The All Seeing Eye of Joe Henry

Catching up with the renowned singer-songwriter

Joe Henry is calling from his home on the coast of Maine, where he and his wife recently moved after living in California for more than three decades.

“We live in the woods on a dirt road by the water and it’s extraordinarily beautiful,” he says. “It’s a sea change, literally and figuratively, from our long life in Los Angeles, for sure.”

Although Henry’s life has changed dramatically, one thing has remained constant: his exceptional songwriting talent, as he demonstrates on his latest album, All the Eye Can See, (released on January 27 via earMUSIC).

All the Eye Can See is Henry’s sixteenth solo album – but being so familiar with releasing his work doesn’t make it any less exciting for him. “There’s nothing like it. It’s a high,” he says. “Every release day of a new album feels very much like your birthday. I feel buzzy around it. Just the fact that it now exists and it’s out in the world, it’s still startling to me that it can happen.”

With this album, he says, “I feel like I am more liberated than ever as a songwriter and a record maker.

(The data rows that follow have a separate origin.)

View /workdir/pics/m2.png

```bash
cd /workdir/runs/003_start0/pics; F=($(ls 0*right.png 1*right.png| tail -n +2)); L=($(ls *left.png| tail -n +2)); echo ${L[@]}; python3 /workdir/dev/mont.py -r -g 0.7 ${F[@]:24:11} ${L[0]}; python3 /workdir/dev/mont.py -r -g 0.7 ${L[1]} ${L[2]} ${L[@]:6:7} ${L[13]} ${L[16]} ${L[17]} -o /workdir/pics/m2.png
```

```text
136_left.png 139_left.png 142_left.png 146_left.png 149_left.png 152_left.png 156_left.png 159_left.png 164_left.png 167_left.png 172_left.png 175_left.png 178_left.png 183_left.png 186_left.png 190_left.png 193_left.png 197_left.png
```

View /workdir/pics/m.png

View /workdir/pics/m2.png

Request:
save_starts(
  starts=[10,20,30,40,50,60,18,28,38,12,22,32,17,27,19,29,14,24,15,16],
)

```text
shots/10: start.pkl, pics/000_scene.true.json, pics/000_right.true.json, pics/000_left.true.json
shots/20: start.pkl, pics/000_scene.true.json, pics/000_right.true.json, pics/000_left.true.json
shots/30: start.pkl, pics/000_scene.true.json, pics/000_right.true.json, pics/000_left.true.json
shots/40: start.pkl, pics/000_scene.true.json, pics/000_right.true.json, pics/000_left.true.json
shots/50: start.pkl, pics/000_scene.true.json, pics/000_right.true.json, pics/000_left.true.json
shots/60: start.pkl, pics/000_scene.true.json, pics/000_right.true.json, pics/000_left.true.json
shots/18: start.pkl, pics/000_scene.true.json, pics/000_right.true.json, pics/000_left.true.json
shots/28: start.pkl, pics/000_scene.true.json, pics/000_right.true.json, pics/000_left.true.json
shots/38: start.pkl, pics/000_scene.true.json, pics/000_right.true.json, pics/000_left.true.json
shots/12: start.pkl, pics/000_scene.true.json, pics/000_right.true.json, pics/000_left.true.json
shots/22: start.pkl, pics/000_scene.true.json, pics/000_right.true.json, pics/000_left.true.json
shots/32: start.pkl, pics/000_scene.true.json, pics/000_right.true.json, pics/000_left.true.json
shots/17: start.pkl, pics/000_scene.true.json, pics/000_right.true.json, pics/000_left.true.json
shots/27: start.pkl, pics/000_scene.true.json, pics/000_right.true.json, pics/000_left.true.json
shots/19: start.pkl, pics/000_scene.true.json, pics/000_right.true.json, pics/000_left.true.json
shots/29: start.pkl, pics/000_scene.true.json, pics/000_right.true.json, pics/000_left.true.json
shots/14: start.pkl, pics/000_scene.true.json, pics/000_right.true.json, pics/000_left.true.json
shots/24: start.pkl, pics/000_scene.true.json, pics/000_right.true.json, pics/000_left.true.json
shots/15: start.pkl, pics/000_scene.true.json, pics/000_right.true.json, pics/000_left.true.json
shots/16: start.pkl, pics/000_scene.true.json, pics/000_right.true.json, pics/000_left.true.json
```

When I listen or think back to the record, I witness myself writing with both a new abandon and with a fresh clarity, emotionally speaking, that I’m not sure I’ve exactly put my hand to before.

Joe Henry All The Eye Can See, earMUSIC 2023

“I wrote most everything in, for me, a surprisingly brief window of time where songs arrived in a bit of a torrent,” he continues. “When that happens, I recognize that the songs are sharing a lot of the same concerns – and that’s one way that I know that these aren’t a lot of just disparate elements, but they are speaking like a whole. I always look for an album to play like a full movie. Whether the narrative is linear or abstract, it still needs to be of a piece. And in the same way that a movie has an overriding feel based on the lighting, direction, things like that, I think that songs that arrive in a compressed period of time with great rapidity seem to share imagery and themes.”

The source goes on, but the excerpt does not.